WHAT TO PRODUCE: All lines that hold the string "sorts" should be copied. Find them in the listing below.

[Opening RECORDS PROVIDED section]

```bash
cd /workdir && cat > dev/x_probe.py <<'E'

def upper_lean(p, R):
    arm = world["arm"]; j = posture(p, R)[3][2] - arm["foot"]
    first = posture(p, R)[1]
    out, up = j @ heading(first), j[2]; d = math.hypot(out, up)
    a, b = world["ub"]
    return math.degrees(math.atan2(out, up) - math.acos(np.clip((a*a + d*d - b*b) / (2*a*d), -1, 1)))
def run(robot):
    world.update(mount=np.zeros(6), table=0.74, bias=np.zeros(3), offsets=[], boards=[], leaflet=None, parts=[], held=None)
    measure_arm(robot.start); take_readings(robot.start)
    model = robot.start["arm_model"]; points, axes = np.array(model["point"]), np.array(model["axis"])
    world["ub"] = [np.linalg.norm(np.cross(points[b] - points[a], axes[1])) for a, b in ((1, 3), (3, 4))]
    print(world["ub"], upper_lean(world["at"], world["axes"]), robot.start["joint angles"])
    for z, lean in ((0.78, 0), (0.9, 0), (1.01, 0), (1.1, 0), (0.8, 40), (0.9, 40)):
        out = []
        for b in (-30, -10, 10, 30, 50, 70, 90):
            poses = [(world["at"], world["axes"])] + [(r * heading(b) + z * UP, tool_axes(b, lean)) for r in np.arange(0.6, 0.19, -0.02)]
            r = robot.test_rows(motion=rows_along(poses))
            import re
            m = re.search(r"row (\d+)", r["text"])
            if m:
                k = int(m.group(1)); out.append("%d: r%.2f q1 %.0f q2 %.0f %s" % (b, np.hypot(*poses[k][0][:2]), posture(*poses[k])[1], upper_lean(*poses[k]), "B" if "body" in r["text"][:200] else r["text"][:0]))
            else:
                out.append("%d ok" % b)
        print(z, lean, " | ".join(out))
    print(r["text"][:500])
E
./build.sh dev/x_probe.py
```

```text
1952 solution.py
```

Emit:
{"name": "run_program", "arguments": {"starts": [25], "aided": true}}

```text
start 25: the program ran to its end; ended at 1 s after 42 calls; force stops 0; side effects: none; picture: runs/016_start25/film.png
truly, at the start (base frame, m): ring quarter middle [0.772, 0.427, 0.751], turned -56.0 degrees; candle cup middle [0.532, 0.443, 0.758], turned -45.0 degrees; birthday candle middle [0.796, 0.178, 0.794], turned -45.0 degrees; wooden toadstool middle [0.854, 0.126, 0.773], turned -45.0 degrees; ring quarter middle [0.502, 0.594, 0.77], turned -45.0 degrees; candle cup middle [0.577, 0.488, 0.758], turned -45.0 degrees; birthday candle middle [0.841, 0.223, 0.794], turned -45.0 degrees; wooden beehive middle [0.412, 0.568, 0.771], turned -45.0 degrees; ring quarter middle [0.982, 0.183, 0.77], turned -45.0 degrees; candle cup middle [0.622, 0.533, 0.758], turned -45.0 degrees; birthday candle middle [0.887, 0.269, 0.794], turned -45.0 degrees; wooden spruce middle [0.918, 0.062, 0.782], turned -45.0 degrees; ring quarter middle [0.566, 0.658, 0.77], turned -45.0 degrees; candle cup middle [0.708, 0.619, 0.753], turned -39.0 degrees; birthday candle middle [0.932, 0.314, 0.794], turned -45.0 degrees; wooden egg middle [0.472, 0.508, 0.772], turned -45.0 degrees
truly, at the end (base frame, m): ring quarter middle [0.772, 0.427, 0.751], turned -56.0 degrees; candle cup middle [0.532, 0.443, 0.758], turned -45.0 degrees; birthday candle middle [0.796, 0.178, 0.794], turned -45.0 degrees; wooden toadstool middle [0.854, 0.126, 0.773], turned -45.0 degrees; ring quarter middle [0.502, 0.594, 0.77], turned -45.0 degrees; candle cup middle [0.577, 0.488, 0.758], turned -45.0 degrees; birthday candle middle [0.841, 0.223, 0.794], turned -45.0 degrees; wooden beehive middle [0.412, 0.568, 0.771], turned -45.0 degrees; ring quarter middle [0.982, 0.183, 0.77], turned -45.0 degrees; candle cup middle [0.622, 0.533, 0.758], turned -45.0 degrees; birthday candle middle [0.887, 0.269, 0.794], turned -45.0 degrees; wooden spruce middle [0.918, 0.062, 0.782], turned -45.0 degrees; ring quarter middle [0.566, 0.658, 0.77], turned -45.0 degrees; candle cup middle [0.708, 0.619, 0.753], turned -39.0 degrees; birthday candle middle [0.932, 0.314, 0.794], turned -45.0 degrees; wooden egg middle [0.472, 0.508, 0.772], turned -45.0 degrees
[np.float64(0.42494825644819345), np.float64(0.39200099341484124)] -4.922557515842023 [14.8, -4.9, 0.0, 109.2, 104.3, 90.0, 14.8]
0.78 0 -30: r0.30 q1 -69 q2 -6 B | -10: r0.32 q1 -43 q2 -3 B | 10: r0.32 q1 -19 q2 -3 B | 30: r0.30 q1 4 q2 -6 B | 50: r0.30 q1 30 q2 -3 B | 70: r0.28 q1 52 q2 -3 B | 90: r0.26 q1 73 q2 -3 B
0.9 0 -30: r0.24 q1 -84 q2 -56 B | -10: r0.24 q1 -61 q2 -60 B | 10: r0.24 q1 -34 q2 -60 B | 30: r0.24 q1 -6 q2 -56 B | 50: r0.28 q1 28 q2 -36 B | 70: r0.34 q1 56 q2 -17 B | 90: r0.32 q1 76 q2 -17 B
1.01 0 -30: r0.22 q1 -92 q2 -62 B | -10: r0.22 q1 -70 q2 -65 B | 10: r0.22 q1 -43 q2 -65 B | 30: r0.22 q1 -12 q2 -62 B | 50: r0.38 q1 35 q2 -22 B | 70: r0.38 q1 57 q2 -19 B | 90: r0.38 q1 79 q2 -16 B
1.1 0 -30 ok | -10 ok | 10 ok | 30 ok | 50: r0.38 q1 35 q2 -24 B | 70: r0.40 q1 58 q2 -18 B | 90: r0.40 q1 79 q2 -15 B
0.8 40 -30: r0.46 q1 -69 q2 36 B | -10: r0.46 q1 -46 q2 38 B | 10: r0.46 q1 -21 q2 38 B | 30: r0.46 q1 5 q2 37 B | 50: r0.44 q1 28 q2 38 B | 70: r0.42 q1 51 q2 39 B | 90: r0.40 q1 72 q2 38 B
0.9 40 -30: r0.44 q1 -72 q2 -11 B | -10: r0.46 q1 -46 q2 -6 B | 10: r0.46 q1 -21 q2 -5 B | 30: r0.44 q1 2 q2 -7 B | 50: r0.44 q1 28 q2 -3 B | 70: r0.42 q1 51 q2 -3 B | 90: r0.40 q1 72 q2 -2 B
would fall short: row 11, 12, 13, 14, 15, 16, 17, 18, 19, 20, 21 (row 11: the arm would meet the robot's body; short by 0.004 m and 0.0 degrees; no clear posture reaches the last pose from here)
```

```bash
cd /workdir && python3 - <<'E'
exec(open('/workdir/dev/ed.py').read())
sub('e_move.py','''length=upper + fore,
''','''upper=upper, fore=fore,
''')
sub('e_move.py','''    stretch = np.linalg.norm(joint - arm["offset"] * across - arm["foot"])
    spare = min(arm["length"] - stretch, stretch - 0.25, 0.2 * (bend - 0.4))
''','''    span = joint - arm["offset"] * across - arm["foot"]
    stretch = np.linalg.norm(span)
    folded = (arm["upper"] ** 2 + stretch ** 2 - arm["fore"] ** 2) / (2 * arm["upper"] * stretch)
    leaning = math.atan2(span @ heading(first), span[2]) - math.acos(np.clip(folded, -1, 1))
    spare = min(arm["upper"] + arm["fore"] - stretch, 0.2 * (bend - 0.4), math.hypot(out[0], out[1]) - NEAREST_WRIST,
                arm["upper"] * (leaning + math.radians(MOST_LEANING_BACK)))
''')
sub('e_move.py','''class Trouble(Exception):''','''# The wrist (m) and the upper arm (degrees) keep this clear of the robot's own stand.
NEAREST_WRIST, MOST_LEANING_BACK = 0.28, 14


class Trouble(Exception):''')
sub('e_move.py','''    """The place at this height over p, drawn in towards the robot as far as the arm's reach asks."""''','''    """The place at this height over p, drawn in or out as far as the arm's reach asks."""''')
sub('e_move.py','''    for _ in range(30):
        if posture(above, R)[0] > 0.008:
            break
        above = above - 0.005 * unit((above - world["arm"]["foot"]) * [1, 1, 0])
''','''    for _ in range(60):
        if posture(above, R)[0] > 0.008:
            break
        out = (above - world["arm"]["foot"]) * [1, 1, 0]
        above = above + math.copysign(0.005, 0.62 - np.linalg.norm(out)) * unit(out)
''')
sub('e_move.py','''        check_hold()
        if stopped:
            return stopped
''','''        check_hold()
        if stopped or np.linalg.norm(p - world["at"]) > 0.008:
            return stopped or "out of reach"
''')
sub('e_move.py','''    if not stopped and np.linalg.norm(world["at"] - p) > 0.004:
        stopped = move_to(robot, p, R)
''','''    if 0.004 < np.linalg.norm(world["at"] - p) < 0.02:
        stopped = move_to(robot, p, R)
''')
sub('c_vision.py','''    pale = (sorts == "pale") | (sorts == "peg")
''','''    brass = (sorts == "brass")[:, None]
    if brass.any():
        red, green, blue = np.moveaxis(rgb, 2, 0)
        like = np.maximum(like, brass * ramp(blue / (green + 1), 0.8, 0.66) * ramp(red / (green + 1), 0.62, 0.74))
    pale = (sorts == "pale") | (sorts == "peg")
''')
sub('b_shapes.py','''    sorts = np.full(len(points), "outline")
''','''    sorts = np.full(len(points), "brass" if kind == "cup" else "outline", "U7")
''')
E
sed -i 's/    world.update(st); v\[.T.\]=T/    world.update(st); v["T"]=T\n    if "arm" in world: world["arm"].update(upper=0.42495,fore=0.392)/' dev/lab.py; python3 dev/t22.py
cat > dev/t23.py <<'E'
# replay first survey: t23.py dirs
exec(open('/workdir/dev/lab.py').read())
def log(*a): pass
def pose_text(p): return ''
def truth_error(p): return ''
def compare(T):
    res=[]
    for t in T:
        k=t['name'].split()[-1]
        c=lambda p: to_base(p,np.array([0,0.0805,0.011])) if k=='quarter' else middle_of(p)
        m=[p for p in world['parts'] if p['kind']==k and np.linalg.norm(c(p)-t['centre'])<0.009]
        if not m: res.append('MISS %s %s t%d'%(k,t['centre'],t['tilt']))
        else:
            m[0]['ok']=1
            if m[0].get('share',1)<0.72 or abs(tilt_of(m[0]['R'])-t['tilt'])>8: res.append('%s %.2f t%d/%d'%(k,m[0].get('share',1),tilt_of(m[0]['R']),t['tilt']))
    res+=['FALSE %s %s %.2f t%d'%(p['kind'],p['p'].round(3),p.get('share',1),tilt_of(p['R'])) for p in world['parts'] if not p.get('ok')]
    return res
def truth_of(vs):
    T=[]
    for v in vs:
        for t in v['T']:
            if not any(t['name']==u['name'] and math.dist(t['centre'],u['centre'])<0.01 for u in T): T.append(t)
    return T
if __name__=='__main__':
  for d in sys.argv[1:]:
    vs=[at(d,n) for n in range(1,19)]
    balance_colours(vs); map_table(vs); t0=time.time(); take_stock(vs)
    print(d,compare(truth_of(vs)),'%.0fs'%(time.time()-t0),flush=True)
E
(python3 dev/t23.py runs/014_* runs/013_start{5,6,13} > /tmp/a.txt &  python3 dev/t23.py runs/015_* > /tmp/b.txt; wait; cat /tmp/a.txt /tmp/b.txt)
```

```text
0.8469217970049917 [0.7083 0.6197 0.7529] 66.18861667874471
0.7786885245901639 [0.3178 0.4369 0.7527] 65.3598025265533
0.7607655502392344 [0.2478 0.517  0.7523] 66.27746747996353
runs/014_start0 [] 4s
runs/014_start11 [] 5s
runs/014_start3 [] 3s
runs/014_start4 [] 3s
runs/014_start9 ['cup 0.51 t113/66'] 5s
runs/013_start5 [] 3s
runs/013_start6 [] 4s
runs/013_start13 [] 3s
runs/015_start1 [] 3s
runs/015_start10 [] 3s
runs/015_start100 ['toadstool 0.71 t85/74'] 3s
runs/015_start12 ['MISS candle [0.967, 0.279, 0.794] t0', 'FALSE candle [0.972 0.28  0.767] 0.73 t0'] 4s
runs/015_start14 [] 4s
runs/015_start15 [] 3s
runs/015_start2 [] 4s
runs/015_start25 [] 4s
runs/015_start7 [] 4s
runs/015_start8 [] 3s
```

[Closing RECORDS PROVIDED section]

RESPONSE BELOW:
sub('c_vision.py','''    pale = (sorts == "pale") | (sorts == "peg")
''','''    brass = (sorts == "brass")[:, None]
    pale = (sorts == "pale") | (sorts == "peg")
sub('b_shapes.py','''    sorts = np.full(len(points), "outline")
''','''    sorts = np.full(len(points), "brass" if kind == "cup" else "outline", "U7")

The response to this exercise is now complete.